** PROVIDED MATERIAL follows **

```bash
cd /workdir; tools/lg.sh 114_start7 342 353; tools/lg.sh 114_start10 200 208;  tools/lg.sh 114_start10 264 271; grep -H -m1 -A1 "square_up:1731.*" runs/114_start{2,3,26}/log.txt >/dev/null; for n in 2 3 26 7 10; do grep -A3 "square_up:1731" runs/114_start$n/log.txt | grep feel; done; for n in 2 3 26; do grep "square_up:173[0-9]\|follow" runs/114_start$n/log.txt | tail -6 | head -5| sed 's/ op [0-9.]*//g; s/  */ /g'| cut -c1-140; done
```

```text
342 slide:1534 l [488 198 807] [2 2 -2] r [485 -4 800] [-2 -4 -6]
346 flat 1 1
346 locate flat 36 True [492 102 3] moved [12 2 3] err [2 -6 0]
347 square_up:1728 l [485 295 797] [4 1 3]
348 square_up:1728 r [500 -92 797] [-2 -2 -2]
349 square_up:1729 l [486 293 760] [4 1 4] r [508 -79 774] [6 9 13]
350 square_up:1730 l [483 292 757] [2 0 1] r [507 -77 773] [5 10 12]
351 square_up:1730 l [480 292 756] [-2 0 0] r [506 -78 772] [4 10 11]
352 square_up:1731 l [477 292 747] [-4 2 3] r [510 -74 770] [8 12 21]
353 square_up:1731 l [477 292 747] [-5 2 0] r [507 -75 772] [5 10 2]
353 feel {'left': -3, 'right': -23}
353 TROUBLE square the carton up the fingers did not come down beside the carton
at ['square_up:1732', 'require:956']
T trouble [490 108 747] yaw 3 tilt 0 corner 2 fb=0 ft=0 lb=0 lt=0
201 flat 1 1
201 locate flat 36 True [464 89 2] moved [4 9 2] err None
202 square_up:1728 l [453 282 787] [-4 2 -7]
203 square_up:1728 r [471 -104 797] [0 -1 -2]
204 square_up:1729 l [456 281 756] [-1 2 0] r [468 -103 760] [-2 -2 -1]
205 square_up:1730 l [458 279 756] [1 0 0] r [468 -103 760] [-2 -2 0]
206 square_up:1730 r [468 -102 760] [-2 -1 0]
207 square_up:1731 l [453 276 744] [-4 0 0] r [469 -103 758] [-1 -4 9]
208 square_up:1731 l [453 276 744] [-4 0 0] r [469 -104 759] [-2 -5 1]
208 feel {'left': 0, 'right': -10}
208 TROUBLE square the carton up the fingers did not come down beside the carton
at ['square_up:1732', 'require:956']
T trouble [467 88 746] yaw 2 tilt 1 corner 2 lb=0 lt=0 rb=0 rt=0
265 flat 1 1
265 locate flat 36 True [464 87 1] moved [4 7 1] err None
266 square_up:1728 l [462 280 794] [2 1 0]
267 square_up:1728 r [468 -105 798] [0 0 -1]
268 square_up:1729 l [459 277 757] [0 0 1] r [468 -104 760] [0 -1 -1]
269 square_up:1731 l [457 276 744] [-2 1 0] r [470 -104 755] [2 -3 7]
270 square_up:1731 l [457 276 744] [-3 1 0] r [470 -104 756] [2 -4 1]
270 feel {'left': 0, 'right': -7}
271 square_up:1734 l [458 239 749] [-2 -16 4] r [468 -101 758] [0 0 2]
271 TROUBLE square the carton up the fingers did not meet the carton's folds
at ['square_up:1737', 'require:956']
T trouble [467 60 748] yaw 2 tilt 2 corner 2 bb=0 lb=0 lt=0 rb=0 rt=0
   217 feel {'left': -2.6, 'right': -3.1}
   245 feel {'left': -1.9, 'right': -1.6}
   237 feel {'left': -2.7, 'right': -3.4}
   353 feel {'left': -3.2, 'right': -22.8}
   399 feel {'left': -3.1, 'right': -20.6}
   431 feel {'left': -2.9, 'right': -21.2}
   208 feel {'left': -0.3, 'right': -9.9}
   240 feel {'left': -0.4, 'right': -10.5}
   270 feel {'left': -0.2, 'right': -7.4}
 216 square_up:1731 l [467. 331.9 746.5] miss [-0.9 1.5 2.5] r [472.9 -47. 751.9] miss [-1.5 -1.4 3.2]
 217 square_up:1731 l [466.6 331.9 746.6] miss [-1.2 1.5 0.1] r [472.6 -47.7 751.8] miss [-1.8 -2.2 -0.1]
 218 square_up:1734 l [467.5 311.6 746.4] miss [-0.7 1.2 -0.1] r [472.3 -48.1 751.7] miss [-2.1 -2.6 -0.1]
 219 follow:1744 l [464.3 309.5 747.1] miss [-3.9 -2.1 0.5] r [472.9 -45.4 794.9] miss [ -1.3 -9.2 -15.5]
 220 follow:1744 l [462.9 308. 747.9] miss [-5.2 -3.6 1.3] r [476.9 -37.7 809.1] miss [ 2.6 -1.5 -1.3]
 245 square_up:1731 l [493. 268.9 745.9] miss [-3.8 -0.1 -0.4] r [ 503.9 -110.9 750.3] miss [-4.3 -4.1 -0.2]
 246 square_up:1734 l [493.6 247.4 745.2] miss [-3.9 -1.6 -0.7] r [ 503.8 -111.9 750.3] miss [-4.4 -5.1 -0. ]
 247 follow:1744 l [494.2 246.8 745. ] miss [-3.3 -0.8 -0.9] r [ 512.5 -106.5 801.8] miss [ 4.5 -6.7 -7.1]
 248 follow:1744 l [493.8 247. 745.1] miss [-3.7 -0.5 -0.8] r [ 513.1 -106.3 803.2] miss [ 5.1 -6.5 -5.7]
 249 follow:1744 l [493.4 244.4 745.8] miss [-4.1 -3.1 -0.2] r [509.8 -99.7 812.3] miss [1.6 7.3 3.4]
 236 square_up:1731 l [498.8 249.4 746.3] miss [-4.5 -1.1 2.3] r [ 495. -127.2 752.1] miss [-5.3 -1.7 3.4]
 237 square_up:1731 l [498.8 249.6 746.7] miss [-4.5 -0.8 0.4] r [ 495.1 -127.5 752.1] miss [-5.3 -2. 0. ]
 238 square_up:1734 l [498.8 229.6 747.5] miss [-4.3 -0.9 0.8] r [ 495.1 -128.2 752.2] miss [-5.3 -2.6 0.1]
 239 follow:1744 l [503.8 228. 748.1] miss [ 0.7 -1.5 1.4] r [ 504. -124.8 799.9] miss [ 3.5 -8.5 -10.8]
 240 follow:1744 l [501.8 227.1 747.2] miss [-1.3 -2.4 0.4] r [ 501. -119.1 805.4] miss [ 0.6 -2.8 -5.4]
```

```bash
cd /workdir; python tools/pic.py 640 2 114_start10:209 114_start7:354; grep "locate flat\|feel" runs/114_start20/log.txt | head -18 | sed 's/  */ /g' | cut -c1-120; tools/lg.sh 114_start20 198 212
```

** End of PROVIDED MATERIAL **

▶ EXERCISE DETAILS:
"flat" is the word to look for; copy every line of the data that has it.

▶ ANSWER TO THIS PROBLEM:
346 flat 1 1
346 locate flat 36 True [492 102 3] moved [12 2 3] err [2 -6 0]
201 flat 1 1
201 locate flat 36 True [464 89 2] moved [4 9 2] err None
265 flat 1 1
265 locate flat 36 True [464 87 1] moved [4 7 1] err None
cd /workdir; python tools/pic.py 640 2 114_start10:209 114_start7:354; grep "locate flat\|feel" runs/114_start20/log.txt | head -18 | sed 's/  */ /g' | cut -c1-120; tools/lg.sh 114_start20 198 212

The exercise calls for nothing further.